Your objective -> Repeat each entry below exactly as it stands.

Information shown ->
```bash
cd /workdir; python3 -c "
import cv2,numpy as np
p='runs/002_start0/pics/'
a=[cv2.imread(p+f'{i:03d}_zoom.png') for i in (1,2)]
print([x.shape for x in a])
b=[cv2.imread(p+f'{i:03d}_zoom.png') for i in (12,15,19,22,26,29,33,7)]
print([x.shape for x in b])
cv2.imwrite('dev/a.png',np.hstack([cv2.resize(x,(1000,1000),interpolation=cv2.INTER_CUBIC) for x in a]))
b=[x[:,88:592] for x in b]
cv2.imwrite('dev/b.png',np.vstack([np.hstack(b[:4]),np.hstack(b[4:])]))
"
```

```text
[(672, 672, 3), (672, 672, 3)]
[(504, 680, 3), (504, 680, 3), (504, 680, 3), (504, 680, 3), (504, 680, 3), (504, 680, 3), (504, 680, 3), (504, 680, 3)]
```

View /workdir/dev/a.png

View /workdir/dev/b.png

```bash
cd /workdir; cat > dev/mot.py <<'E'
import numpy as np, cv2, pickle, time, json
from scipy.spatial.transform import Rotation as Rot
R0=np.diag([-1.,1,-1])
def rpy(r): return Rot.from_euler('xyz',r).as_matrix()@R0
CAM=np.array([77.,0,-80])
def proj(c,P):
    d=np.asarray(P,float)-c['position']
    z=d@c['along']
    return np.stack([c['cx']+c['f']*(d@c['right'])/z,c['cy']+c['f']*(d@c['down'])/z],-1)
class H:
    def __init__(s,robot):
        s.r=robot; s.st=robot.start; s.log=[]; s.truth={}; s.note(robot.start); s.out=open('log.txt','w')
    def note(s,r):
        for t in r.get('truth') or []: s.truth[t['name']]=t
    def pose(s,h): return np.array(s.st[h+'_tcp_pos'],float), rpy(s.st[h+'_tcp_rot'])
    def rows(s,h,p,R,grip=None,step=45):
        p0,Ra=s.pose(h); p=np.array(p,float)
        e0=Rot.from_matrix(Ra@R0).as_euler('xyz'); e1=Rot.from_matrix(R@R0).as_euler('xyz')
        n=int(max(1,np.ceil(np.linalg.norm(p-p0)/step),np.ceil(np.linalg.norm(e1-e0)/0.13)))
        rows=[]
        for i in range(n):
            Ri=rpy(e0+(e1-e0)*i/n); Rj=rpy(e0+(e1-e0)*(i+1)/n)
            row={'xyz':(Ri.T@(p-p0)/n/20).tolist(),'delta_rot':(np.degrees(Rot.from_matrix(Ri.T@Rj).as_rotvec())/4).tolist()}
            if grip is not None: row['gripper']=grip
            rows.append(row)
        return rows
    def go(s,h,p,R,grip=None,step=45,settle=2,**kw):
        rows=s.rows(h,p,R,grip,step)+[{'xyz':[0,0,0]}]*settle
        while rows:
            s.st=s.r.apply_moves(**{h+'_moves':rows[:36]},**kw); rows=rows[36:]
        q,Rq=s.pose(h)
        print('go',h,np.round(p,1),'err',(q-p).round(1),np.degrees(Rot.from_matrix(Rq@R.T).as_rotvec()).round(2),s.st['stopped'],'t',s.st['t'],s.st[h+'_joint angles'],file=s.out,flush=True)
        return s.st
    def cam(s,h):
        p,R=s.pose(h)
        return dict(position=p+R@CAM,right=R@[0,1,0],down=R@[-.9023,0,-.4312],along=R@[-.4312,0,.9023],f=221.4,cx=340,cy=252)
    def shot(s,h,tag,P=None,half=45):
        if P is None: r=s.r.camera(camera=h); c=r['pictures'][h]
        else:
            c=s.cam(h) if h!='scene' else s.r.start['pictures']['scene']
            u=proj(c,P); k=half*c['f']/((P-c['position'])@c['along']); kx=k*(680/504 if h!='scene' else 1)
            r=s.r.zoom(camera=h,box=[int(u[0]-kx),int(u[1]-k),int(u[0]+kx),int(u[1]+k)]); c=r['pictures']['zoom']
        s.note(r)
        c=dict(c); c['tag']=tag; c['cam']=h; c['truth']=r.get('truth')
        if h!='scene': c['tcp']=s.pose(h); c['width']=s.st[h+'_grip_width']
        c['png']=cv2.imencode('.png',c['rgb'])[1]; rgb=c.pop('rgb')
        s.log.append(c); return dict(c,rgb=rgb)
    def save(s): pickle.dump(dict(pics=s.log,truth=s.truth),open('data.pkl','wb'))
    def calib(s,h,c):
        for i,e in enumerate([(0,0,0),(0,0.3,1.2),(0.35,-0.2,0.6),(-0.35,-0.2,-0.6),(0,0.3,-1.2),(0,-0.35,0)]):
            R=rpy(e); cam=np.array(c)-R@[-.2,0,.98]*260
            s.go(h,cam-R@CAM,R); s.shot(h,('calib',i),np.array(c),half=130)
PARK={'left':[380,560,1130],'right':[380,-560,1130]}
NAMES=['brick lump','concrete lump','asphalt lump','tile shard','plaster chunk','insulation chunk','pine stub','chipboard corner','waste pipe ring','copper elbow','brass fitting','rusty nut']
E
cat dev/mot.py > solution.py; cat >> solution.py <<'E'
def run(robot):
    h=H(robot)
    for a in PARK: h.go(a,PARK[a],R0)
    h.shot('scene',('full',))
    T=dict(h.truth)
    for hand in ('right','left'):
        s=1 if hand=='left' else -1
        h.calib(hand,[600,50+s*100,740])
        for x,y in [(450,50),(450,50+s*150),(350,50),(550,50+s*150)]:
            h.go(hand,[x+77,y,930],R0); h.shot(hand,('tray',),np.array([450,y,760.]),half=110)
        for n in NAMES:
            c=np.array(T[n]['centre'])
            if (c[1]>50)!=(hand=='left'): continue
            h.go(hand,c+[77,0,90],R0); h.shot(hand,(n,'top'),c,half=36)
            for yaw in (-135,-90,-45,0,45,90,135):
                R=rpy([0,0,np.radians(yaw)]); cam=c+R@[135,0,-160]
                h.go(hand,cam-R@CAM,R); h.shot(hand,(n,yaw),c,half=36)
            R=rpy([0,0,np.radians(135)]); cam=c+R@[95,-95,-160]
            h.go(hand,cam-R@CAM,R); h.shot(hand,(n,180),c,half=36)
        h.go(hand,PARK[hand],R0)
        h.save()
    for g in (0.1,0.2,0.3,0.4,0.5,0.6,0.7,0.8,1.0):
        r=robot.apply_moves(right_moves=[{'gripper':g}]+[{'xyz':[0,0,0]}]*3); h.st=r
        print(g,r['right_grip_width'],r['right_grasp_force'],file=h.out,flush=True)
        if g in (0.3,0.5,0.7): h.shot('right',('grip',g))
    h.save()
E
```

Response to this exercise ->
```bash
cd /workdir; python3 -c "
import cv2,numpy as np
p='runs/002_start0/pics/'
a=[cv2.imread(p+f'{i:03d}_zoom.png') for i in (1,2)]
print([x.shape for x in a])
b=[cv2.imread(p+f'{i:03d}_zoom.png') for i in (12,15,19,22,26,29,33,7)]
print([x.shape for x in b])
cv2.imwrite('dev/a.png',np.hstack([cv2.resize(x,(1000,1000),interpolation=cv2.INTER_CUBIC) for x in a]))
b=[x[:,88:592] for x in b]
cv2.imwrite('dev/b.png',np.vstack([np.hstack(b[:4]),np.hstack(b[4:])]))
"
```

```text
[(672, 672, 3), (672, 672, 3)]
[(504, 680, 3), (504, 680, 3), (504, 680, 3), (504, 680, 3), (504, 680, 3), (504, 680, 3), (504, 680, 3), (504, 680, 3)]
```

View /workdir/dev/a.png

View /workdir/dev/b.png

```bash
cd /workdir; cat > dev/mot.py <<'E'
import numpy as np, cv2, pickle, time, json
from scipy.spatial.transform import Rotation as Rot
R0=np.diag([-1.,1,-1])
def rpy(r): return Rot.from_euler('xyz',r).as_matrix()@R0
CAM=np.array([77.,0,-80])
def proj(c,P):
    d=np.asarray(P,float)-c['position']
    z=d@c['along']
    return np.stack([c['cx']+c['f']*(d@c['right'])/z,c['cy']+c['f']*(d@c['down'])/z],-1)
class H:
    def __init__(s,robot):
        s.r=robot; s.st=robot.start; s.log=[]; s.truth={}; s.note(robot.start); s.out=open('log.txt','w')
    def note(s,r):
        for t in r.get('truth') or []: s.truth[t['name']]=t
    def pose(s,h): return np.array(s.st[h+'_tcp_pos'],float), rpy(s.st[h+'_tcp_rot'])
    def rows(s,h,p,R,grip=None,step=45):
        p0,Ra=s.pose(h); p=np.array(p,float)
        e0=Rot.from_matrix(Ra@R0).as_euler('xyz'); e1=Rot.from_matrix(R@R0).as_euler('xyz')
        n=int(max(1,np.ceil(np.linalg.norm(p-p0)/step),np.ceil(np.linalg.norm(e1-e0)/0.13)))
        rows=[]
        for i in range(n):
            Ri=rpy(e0+(e1-e0)*i/n); Rj=rpy(e0+(e1-e0)*(i+1)/n)
            row={'xyz':(Ri.T@(p-p0)/n/20).tolist(),'delta_rot':(np.degrees(Rot.from_matrix(Ri.T@Rj).as_rotvec())/4).tolist()}
            if grip is not None: row['gripper']=grip
            rows.append(row)
        return rows
    def go(s,h,p,R,grip=None,step=45,settle=2,**kw):
        rows=s.rows(h,p,R,grip,step)+[{'xyz':[0,0,0]}]*settle
        while rows:
            s.st=s.r.apply_moves(**{h+'_moves':rows[:36]},**kw); rows=rows[36:]
        q,Rq=s.pose(h)
        print('go',h,np.round(p,1),'err',(q-p).round(1),np.degrees(Rot.from_matrix(Rq@R.T).as_rotvec()).round(2),s.st['stopped'],'t',s.st['t'],s.st[h+'_joint angles'],file=s.out,flush=True)
        return s.st
    def cam(s,h):
        p,R=s.pose(h)
        return dict(position=p+R@CAM,right=R@[0,1,0],down=R@[-.9023,0,-.4312],along=R@[-.4312,0,.9023],f=221.4,cx=340,cy=252)
    def shot(s,h,tag,P=None,half=45):
        if P is None: r=s.r.camera(camera=h); c=r['pictures'][h]
        else:
            c=s.cam(h) if h!='scene' else s.r.start['pictures']['scene']
            u=proj(c,P); k=half*c['f']/((P-c['position'])@c['along']); kx=k*(680/504 if h!='scene' else 1)
            r=s.r.zoom(camera=h,box=[int(u[0]-kx),int(u[1]-k),int(u[0]+kx),int(u[1]+k)]); c=r['pictures']['zoom']
        s.note(r)
        c=dict(c); c['tag']=tag; c['cam']=h; c['truth']=r.get('truth')
        if h!='scene': c['tcp']=s.pose(h); c['width']=s.st[h+'_grip_width']
        c['png']=cv2.imencode('.png',c['rgb'])[1]; rgb=c.pop('rgb')
        s.log.append(c); return dict(c,rgb=rgb)
    def save(s): pickle.dump(dict(pics=s.log,truth=s.truth),open('data.pkl','wb'))
    def calib(s,h,c):
        for i,e in enumerate([(0,0,0),(0,0.3,1.2),(0.35,-0.2,0.6),(-0.35,-0.2,-0.6),(0,0.3,-1.2),(0,-0.35,0)]):
            R=rpy(e); cam=np.array(c)-R@[-.2,0,.98]*260
            s.go(h,cam-R@CAM,R); s.shot(h,('calib',i),np.array(c),half=130)
PARK={'left':[380,560,1130],'right':[380,-560,1130]}
NAMES=['brick lump','concrete lump','asphalt lump','tile shard','plaster chunk','insulation chunk','pine stub','chipboard corner','waste pipe ring','copper elbow','brass fitting','rusty nut']
E
cat dev/mot.py > solution.py; cat >> solution.py <<'E'
def run(robot):
    h=H(robot)
    for a in PARK: h.go(a,PARK[a],R0)
    h.shot('scene',('full',))
    T=dict(h.truth)
    for hand in ('right','left'):
        s=1 if hand=='left' else -1
        h.calib(hand,[600,50+s*100,740])
        for x,y in [(450,50),(450,50+s*150),(350,50),(550,50+s*150)]:
            h.go(hand,[x+77,y,930],R0); h.shot(hand,('tray',),np.array([450,y,760.]),half=110)
        for n in NAMES:
            c=np.array(T[n]['centre'])
            if (c[1]>50)!=(hand=='left'): continue
            h.go(hand,c+[77,0,90],R0); h.shot(hand,(n,'top'),c,half=36)
            for yaw in (-135,-90,-45,0,45,90,135):
                R=rpy([0,0,np.radians(yaw)]); cam=c+R@[135,0,-160]
                h.go(hand,cam-R@CAM,R); h.shot(hand,(n,yaw),c,half=36)
            R=rpy([0,0,np.radians(135)]); cam=c+R@[95,-95,-160]
            h.go(hand,cam-R@CAM,R); h.shot(hand,(n,180),c,half=36)
        h.go(hand,PARK[hand],R0)
        h.save()
    for g in (0.1,0.2,0.3,0.4,0.5,0.6,0.7,0.8,1.0):
        r=robot.apply_moves(right_moves=[{'gripper':g}]+[{'xyz':[0,0,0]}]*3); h.st=r
        print(g,r['right_grip_width'],r['right_grasp_force'],file=h.out,flush=True)
        if g in (0.3,0.5,0.7): h.shot('right',('grip',g))
    h.save()
E
```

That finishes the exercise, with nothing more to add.